Non-payment of debt owed to Eskom is another issue that continues to impede its financial stability. Municipal debt owed to Eskom is of particular concern, with some municipalities such as Soweto, owing up to R17 billion. According to NT’s conditions, Eskom will be required to submit a monthly report on the amount and actions underway to recover all money owed for electricity sales, and for any debtor who owes in excess of R100 million.

Other conditions revolve around the submission of monthly cash reports, management reports, action plans on coal reduction strategies and monthly statements of the expected capital expenditure. The meeting was of the opinion that these conditions need to be tightened further.

While amendments to the Bill at this stage would result in delays and Eskom defaulting on the repayments, the Standing Committee on Appropriations has included as part of its report, various methods for tightening these conditions. Firstly, the committee has recommended that the Minister of Finance briefs the committee on the ministerial conditions by the end of November 2019 and that some of the conditions be contained in the 2020 Appropriation Bill.

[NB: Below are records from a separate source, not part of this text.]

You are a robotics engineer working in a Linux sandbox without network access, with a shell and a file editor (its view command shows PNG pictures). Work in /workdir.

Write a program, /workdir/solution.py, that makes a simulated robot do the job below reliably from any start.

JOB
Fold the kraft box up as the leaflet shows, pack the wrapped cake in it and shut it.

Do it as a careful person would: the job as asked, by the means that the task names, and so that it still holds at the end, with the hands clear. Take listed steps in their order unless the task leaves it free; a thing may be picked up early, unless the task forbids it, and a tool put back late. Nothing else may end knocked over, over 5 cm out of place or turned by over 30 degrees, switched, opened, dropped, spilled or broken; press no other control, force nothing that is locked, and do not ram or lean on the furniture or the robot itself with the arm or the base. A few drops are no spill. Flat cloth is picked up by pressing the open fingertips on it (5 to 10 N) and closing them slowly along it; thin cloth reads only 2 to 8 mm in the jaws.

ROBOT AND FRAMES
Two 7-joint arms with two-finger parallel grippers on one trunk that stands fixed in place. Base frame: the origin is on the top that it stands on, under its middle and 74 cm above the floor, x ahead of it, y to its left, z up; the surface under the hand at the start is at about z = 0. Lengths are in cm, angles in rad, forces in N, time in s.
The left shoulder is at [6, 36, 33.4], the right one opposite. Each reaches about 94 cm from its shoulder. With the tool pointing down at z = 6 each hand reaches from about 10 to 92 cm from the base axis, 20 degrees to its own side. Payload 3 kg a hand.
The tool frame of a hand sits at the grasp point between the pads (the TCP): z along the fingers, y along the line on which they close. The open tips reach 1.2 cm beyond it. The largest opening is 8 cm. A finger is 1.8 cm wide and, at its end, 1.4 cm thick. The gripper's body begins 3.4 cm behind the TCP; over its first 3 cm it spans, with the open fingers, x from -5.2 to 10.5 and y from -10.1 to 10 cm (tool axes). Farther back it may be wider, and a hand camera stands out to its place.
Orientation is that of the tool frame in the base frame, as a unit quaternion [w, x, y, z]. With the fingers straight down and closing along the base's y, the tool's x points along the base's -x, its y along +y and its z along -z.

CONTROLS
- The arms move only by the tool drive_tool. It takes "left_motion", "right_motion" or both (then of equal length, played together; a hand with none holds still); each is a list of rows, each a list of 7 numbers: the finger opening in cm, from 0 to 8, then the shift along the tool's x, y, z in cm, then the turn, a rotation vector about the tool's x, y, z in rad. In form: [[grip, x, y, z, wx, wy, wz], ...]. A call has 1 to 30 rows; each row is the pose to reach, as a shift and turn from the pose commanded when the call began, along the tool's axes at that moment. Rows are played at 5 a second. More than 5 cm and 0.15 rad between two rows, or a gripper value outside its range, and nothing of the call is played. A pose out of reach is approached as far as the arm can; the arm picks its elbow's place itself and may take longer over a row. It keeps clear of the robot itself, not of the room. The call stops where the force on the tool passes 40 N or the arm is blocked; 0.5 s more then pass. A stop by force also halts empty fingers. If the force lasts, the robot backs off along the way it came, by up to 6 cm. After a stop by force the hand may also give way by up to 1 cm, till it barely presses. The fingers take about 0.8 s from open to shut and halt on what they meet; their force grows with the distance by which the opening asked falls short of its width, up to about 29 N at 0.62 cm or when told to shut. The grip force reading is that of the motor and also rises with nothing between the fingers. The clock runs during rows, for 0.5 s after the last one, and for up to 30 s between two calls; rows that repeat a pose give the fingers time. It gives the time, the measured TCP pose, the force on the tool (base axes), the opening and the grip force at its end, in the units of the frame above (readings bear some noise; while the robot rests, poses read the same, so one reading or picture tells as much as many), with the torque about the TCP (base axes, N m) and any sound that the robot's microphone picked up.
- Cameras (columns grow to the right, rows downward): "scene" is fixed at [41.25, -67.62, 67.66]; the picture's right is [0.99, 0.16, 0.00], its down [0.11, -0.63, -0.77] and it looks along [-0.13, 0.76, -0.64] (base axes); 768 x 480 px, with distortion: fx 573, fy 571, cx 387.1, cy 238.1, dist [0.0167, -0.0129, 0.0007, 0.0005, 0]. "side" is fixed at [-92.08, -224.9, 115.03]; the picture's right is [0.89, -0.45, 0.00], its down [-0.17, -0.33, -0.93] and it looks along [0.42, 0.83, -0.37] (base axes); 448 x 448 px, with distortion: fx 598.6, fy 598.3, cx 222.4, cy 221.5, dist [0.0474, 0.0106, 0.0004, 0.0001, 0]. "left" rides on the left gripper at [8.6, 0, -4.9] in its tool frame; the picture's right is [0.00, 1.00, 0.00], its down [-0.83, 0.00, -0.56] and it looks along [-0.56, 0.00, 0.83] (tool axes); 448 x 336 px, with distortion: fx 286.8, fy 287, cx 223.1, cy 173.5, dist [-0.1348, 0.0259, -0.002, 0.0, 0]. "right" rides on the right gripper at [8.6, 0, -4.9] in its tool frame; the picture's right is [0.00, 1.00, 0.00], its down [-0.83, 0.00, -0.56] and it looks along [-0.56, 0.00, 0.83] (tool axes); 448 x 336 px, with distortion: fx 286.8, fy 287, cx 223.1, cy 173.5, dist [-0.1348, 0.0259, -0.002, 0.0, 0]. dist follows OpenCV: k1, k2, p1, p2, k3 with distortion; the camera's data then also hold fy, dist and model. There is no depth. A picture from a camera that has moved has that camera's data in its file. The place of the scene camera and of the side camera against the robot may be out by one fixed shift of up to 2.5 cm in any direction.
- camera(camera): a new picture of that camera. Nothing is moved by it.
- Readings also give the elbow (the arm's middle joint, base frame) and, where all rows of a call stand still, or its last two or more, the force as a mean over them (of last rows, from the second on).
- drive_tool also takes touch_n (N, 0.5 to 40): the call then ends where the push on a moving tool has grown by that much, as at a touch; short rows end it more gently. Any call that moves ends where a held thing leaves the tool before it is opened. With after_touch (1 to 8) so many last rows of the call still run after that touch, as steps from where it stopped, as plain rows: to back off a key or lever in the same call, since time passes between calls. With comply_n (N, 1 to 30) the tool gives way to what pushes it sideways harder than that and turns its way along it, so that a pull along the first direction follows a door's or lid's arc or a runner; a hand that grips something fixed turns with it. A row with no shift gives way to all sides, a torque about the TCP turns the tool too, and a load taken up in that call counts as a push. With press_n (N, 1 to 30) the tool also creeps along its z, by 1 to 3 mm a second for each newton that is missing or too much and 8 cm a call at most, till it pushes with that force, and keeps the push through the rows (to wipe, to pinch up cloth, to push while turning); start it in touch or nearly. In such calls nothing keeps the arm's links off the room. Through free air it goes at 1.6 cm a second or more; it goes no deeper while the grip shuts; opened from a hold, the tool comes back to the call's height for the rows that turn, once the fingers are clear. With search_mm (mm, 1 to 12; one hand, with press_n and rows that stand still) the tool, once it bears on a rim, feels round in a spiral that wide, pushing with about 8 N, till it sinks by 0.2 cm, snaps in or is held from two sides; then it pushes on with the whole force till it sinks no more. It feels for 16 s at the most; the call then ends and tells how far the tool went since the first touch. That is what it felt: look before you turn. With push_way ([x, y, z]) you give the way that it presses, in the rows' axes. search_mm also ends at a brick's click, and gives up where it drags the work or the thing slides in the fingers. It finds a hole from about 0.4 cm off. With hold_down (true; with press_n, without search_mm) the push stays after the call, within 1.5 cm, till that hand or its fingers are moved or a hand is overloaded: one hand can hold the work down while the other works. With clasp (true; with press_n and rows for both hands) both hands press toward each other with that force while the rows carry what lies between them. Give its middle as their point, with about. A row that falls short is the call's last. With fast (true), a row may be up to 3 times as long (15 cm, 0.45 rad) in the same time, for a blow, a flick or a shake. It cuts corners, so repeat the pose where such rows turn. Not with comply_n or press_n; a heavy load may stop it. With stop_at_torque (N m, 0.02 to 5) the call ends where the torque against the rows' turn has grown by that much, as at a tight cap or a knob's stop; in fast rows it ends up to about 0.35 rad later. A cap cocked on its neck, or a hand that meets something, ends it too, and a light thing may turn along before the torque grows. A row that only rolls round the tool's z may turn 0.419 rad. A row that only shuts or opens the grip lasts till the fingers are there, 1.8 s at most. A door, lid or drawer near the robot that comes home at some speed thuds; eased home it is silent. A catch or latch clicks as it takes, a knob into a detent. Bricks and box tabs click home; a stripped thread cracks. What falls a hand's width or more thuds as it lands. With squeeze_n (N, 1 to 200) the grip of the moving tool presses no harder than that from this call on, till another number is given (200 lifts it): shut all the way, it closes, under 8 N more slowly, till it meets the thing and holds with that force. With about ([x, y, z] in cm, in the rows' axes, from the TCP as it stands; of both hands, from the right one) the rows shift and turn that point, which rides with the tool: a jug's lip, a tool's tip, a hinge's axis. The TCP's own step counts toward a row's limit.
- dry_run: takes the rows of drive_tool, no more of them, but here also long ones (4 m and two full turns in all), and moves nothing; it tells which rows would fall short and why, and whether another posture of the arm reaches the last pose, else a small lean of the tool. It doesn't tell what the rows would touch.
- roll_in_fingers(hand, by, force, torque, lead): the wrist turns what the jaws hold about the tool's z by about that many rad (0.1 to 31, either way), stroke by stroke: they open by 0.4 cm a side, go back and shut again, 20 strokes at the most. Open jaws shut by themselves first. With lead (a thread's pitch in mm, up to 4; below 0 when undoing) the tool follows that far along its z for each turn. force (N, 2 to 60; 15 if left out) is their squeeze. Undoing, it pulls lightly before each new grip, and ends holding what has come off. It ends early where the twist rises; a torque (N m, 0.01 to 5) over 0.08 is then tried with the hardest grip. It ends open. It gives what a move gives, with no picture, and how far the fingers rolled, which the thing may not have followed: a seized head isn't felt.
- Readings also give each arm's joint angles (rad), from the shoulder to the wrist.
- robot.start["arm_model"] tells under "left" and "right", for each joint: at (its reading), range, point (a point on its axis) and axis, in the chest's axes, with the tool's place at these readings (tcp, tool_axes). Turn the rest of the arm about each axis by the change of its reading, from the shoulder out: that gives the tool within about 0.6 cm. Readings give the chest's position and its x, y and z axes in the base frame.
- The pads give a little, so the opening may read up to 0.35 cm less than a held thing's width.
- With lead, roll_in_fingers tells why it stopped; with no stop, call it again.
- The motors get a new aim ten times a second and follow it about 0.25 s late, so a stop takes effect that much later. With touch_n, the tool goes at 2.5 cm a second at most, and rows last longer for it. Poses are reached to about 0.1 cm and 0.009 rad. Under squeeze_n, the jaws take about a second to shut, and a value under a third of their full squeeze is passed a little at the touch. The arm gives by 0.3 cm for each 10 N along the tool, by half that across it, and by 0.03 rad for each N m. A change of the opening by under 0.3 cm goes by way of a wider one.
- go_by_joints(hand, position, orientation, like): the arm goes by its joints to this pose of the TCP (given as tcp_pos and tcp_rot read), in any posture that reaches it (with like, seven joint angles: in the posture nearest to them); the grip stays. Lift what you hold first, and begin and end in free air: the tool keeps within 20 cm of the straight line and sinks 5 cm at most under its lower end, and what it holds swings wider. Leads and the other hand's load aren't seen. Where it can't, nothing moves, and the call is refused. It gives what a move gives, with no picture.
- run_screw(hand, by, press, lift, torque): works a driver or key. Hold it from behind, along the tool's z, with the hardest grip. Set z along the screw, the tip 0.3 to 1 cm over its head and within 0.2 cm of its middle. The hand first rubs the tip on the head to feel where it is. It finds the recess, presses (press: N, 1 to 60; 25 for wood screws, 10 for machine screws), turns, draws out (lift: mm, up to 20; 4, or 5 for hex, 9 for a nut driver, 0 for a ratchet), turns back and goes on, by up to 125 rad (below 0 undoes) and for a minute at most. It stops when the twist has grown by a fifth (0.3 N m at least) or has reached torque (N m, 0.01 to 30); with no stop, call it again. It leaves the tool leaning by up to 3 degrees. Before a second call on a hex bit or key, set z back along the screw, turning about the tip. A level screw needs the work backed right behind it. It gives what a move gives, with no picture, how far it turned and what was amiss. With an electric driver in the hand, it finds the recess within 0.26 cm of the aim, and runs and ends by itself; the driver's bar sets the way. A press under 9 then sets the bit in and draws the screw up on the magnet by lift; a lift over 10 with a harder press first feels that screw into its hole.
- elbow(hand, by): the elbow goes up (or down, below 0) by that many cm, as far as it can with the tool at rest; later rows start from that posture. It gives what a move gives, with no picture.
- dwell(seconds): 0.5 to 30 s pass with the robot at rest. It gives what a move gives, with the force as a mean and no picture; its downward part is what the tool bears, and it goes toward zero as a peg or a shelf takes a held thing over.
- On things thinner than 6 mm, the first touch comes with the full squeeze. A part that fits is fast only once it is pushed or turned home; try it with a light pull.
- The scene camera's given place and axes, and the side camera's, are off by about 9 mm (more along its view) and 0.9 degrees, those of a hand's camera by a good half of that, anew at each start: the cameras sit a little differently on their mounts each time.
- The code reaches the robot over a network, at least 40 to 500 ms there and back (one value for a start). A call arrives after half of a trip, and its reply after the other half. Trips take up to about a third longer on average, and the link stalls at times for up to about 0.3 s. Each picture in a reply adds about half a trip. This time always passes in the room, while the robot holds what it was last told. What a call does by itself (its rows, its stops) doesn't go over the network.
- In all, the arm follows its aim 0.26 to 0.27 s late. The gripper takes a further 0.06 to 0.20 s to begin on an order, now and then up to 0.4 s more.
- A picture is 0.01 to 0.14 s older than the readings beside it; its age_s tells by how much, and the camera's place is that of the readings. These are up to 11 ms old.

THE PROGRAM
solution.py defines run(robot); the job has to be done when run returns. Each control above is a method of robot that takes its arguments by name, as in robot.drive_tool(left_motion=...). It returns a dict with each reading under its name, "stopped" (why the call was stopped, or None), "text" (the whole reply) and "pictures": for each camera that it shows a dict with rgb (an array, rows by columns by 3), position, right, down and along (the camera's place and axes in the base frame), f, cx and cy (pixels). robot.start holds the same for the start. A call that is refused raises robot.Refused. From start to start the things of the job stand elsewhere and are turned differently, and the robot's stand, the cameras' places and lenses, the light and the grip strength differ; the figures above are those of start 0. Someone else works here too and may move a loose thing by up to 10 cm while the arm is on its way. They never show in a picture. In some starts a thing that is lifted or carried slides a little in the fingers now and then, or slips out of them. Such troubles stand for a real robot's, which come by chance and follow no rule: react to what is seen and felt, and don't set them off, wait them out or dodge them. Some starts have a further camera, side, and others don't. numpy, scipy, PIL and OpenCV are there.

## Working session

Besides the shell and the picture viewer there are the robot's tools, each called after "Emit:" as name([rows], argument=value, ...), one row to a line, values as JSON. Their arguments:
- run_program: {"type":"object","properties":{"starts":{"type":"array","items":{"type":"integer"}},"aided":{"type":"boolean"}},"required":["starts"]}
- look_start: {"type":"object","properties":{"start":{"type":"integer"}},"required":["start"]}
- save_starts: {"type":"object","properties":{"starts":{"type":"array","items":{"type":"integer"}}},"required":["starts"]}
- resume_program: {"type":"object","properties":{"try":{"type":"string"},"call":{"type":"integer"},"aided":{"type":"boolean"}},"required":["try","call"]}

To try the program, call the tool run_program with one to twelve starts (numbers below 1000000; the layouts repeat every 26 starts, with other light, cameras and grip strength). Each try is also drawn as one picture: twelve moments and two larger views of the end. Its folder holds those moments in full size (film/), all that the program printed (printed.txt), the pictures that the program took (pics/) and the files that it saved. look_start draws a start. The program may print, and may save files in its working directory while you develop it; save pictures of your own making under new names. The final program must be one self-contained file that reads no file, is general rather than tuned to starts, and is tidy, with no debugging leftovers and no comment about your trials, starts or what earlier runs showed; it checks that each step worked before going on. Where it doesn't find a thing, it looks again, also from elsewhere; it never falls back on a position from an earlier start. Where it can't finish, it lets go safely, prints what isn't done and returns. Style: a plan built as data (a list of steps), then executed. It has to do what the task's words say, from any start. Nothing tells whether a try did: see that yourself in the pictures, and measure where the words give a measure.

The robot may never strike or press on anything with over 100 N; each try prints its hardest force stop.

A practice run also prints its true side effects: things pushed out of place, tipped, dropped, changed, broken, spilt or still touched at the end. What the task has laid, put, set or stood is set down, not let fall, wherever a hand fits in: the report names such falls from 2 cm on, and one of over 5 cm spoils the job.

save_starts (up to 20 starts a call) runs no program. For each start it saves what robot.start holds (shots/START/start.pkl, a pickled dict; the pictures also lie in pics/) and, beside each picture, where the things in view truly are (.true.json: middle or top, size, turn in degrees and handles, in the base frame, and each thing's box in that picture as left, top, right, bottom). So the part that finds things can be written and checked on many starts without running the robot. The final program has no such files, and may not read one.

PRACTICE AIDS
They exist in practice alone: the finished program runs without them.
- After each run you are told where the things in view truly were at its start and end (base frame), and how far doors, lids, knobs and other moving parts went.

They further recommended that the Bill should make provision for the Minister to make further regulations pertaining to the appropriations to Eskom, and the committee is briefed on the proposed regulations and further conditions prior to the introduction of the 2020 Appropriation Bill. While the Standing Committee on Appropriations has adopted its report containing these recommendations, the National Council of Province’s Select Committee on Appropriations is yet to consider and submit its report on the Bill.

Felicia Lombard
11 October 2019.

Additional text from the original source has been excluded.